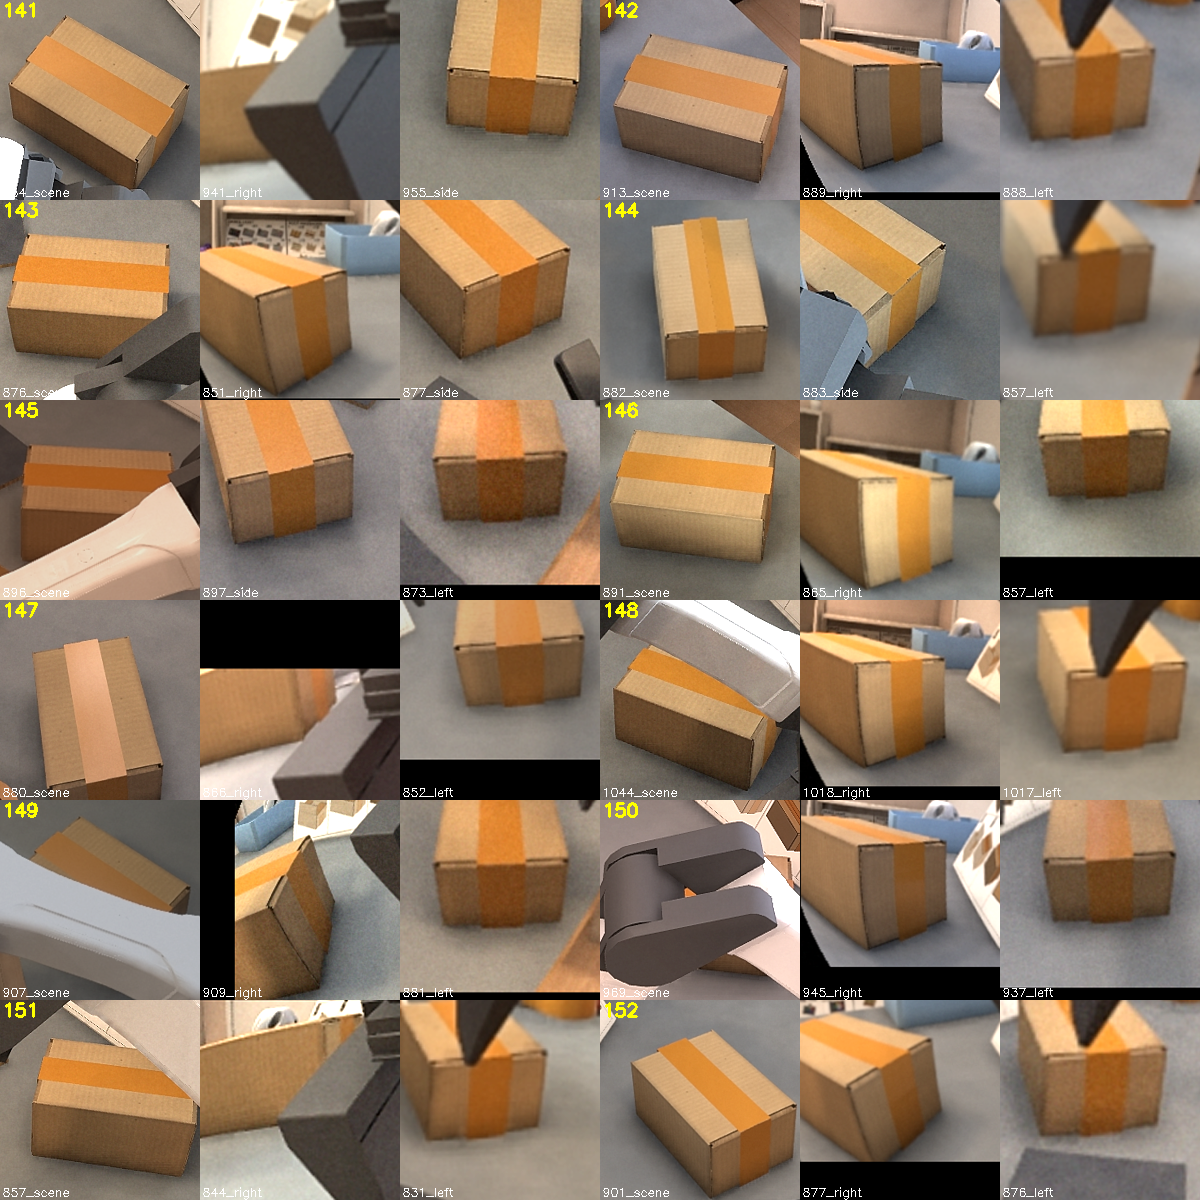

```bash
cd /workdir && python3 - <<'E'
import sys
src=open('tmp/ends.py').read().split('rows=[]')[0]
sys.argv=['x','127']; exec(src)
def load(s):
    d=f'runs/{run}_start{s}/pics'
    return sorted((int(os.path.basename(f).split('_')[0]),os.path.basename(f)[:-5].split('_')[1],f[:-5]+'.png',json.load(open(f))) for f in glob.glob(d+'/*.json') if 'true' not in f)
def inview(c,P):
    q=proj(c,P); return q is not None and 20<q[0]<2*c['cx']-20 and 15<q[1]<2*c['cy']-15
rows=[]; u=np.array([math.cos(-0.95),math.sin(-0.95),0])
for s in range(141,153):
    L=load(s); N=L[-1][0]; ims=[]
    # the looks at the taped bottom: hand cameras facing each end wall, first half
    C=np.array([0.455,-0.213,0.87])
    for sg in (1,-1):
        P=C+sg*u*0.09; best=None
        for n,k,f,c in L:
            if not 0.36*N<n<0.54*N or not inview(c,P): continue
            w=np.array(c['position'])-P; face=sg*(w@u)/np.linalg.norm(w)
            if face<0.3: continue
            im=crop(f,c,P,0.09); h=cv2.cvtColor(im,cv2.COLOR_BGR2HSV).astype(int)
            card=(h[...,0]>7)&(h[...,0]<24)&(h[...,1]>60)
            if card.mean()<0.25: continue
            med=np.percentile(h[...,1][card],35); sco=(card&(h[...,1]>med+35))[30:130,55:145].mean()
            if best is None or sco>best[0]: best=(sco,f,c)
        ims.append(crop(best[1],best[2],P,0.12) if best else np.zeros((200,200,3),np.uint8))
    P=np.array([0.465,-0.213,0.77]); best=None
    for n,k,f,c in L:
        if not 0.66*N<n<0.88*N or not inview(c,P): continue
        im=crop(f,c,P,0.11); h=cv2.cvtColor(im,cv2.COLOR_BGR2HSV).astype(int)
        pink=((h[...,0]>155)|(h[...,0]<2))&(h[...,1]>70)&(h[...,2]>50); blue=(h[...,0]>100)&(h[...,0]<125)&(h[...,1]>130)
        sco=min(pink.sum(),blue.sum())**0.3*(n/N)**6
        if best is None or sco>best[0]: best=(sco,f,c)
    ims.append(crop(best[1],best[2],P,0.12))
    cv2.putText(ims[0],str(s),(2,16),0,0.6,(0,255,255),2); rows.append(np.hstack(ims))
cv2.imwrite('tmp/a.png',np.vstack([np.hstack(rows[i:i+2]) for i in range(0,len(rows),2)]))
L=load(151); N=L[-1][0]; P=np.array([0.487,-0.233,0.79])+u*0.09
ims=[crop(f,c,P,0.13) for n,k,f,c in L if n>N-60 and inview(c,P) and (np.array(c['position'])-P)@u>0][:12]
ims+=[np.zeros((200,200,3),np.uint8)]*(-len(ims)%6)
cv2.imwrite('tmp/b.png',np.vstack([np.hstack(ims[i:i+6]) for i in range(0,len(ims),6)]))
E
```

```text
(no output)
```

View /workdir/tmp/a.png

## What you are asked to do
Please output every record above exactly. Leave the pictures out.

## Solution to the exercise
```bash
cd /workdir && python3 - <<'E'
import sys
src=open('tmp/ends.py').read().split('rows=[]')[0]
sys.argv=['x','127']; exec(src)
def load(s):
    d=f'runs/{run}_start{s}/pics'
    return sorted((int(os.path.basename(f).split('_')[0]),os.path.basename(f)[:-5].split('_')[1],f[:-5]+'.png',json.load(open(f))) for f in glob.glob(d+'/*.json') if 'true' not in f)
def inview(c,P):
    q=proj(c,P); return q is not None and 20<q[0]<2*c['cx']-20 and 15<q[1]<2*c['cy']-15
rows=[]; u=np.array([math.cos(-0.95),math.sin(-0.95),0])
for s in range(141,153):
    L=load(s); N=L[-1][0]; ims=[]
    # the looks at the taped bottom: hand cameras facing each end wall, first half
    C=np.array([0.455,-0.213,0.87])
    for sg in (1,-1):
        P=C+sg*u*0.09; best=None
        for n,k,f,c in L:
            if not 0.36*N<n<0.54*N or not inview(c,P): continue
            w=np.array(c['position'])-P; face=sg*(w@u)/np.linalg.norm(w)
            if face<0.3: continue
            im=crop(f,c,P,0.09); h=cv2.cvtColor(im,cv2.COLOR_BGR2HSV).astype(int)
            card=(h[...,0]>7)&(h[...,0]<24)&(h[...,1]>60)
            if card.mean()<0.25: continue
            med=np.percentile(h[...,1][card],35); sco=(card&(h[...,1]>med+35))[30:130,55:145].mean()
            if best is None or sco>best[0]: best=(sco,f,c)
        ims.append(crop(best[1],best[2],P,0.12) if best else np.zeros((200,200,3),np.uint8))
    P=np.array([0.465,-0.213,0.77]); best=None
    for n,k,f,c in L:
        if not 0.66*N<n<0.88*N or not inview(c,P): continue
        im=crop(f,c,P,0.11); h=cv2.cvtColor(im,cv2.COLOR_BGR2HSV).astype(int)
        pink=((h[...,0]>155)|(h[...,0]<2))&(h[...,1]>70)&(h[...,2]>50); blue=(h[...,0]>100)&(h[...,0]<125)&(h[...,1]>130)
        sco=min(pink.sum(),blue.sum())**0.3*(n/N)**6
        if best is None or sco>best[0]: best=(sco,f,c)
    ims.append(crop(best[1],best[2],P,0.12))
    cv2.putText(ims[0],str(s),(2,16),0,0.6,(0,255,255),2); rows.append(np.hstack(ims))
cv2.imwrite('tmp/a.png',np.vstack([np.hstack(rows[i:i+2]) for i in range(0,len(rows),2)]))
L=load(151); N=L[-1][0]; P=np.array([0.487,-0.233,0.79])+u*0.09
ims=[crop(f,c,P,0.13) for n,k,f,c in L if n>N-60 and inview(c,P) and (np.array(c['position'])-P)@u>0][:12]
ims+=[np.zeros((200,200,3),np.uint8)]*(-len(ims)%6)
cv2.imwrite('tmp/b.png',np.vstack([np.hstack(ims[i:i+6]) for i in range(0,len(ims),6)]))
E
```

```text
(no output)
```

View /workdir/tmp/a.png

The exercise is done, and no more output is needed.